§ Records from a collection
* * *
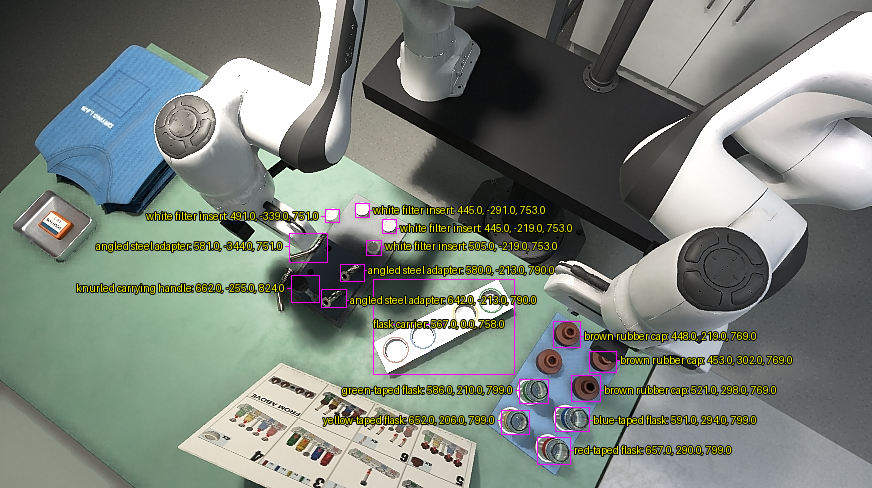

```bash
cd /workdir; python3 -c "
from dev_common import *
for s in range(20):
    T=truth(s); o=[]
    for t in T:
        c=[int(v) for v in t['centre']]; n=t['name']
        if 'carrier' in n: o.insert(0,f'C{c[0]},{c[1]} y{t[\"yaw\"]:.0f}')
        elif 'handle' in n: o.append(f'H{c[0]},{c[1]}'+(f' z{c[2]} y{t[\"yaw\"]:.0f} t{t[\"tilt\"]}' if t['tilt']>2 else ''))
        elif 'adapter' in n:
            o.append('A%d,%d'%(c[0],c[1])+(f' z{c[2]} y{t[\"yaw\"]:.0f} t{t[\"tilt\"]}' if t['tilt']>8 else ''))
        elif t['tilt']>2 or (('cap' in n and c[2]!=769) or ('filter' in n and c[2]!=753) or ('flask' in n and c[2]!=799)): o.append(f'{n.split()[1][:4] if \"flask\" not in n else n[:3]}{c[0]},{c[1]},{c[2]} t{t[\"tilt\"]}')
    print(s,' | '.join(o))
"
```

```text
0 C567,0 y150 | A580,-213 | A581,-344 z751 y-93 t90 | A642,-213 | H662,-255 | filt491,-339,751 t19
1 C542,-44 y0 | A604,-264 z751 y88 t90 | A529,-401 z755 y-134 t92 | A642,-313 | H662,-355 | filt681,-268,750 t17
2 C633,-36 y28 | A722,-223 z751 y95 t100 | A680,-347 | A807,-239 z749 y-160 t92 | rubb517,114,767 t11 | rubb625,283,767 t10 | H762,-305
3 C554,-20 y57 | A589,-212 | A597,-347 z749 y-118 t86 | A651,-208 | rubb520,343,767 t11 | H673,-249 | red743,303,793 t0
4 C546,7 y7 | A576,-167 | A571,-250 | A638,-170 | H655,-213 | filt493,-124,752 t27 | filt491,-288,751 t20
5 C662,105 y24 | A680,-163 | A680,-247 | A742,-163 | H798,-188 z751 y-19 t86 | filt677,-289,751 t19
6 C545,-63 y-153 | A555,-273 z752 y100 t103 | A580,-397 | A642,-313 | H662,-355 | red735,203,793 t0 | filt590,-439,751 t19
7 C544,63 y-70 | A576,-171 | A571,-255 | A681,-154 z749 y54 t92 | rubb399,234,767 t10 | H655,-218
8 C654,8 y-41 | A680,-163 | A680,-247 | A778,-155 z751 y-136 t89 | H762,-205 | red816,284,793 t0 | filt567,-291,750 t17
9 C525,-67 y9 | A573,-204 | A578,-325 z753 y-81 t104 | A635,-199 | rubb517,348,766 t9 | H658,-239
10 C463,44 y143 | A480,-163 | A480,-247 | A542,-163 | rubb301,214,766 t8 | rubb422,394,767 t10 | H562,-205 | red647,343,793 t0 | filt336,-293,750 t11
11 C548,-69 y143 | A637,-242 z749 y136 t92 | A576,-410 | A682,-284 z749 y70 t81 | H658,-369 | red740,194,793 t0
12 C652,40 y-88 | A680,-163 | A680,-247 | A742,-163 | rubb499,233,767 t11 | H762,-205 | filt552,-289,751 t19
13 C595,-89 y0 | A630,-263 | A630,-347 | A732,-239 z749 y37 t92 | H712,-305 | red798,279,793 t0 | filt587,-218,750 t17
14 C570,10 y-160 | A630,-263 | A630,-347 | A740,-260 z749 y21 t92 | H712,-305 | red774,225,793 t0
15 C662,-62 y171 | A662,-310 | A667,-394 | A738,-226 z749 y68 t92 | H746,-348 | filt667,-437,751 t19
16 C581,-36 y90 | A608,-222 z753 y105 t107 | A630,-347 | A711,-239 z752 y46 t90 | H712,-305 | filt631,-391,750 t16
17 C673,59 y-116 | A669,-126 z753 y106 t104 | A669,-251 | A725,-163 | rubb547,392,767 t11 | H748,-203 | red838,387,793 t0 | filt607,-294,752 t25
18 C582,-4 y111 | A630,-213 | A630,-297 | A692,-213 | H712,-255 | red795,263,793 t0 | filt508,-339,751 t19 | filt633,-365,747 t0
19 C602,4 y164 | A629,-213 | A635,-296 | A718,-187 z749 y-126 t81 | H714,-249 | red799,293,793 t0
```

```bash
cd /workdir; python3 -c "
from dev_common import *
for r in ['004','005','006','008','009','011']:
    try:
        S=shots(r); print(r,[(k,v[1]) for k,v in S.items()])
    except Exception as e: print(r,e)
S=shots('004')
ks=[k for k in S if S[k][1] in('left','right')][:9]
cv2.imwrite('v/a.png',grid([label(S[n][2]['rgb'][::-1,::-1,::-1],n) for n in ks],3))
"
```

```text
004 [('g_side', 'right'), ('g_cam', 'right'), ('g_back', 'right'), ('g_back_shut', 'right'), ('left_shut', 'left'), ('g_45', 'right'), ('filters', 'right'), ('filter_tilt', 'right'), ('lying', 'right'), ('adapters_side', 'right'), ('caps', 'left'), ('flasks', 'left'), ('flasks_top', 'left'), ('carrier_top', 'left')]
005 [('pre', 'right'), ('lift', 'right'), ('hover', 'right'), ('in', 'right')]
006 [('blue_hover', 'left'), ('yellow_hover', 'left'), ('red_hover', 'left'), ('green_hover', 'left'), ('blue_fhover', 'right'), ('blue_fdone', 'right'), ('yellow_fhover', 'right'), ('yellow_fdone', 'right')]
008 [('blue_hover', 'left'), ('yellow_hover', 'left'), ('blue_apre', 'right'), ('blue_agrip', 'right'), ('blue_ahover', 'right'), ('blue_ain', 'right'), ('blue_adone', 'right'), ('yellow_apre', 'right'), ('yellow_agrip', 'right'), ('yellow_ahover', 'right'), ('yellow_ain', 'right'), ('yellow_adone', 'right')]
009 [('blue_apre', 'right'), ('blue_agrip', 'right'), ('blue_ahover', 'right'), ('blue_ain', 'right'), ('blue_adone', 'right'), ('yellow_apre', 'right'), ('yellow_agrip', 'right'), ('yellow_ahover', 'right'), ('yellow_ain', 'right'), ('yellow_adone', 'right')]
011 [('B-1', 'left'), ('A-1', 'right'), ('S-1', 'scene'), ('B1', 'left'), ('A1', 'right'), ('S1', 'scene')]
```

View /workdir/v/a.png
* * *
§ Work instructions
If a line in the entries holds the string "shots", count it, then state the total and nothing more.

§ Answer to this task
2